I’m not claiming to be the expert here, because I’m on this situation myself and I have much to say right now. I have this feeling of being rejected, inability to breathe easy, wondering what I’ve done wrong. I’ve been in a relationship for less than 10 years, we we’re not only lovers, but we were best friends. We had our moments and arguments and small break ups (they lasted no more than 2 days) and I always say to myself "The one thing I love about us was, how we get back together stronger". We had some problems but we were both willing to work on it together and things would improve for a little bit and then they would go back to the way they were before. I've done all that I could to make my partner to feel secure within our relationship and know that we both love each other, BUT this time, I call it a dilemma.
I will now break my silence. Writing about me this time is quite uneasy. Just imagine me bursting into tears while encoding this blog of mine.
A little back - story first. It has all started with a simple argument, and thought that we could patch things too soon. This time, it turned out to be, unpredictable and hurting. There was a sudden change; I pay no heed to it. I just thought, things will just pass us by as I always believed in.
What if you were in my shoes and told by your lover, “I no longer feel anything about you, I need to be alone and wants to do things all by myself without you”. I was told, “I don’t want to be meddled, don't want to receive a text message asking where in the world am I, what time will I come home. Who’s with you, a sort like that? And vice versa, my partner does it too to me without recognizing that it is but normal to be treated that way and I got upset because these things were just some of the moments which are actually JUST when inside a relationship. I was caught off balance at how guarded the situation was. The passion is gone. Maybe it got monotonous, it went controlling. I was kept hanging. The need of space in a relationship was requested. I got confused, well, this thing happened before but it went different ways this time. And now it’s over! We’re done.
I don’t want to start picking our battles, because I know, the more pressure I instill, the harder it is. I still love the person I used to be with. I am thinking now to respect that this person is struggling and in need of some space and time as hard as it is. I will give what this person needs for a while and that's time. These things work themselves out in the mean time, I know but if not, then i will have the time to work on myself which is to endure in this darkest moment.

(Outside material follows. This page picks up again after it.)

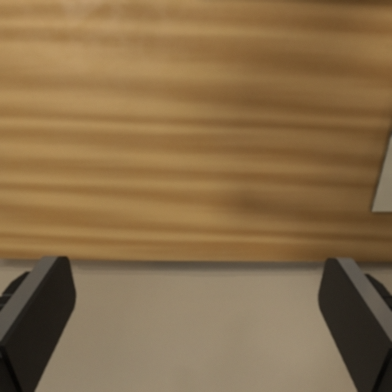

I have read a book where in it says that, people shut down when stressed and there is a need to try and not take that personally or read too much into why they are doing that. So, sometimes it has nothing to do with me or their happiness in our relationship, there is just a need of time on their own to think and recoup. Only time can help me get these strong emotions into perspective. I need to grieve for this lost of love. This helps I know. It's easy to become withdrawn from everyday life when I’m loving someone who doesn't feel the same way, but it's vital that I will get out and fill my time constructively. Everyone says, it’s important to preserve my dignity and don't beg, but it’s easier said than done, when my heart just wants the things go back into places.
Right at this moment, I'm so scared that this is done. I will give a try not to look back. I think reality sets in and people get scared of what the future holds at times. And while it hurts like hell at this time and seems like the end of the world for me, surely, it's often a blessing in disguise. I don’t know what is in store for me, but I’m firm to stay positive. Life only throws me hardships; it knows I can pass, as long as I remain confident. Everything happens for a reason and everything will be okay. That I am one down working on it... tomorrow's another day...farewell CHE!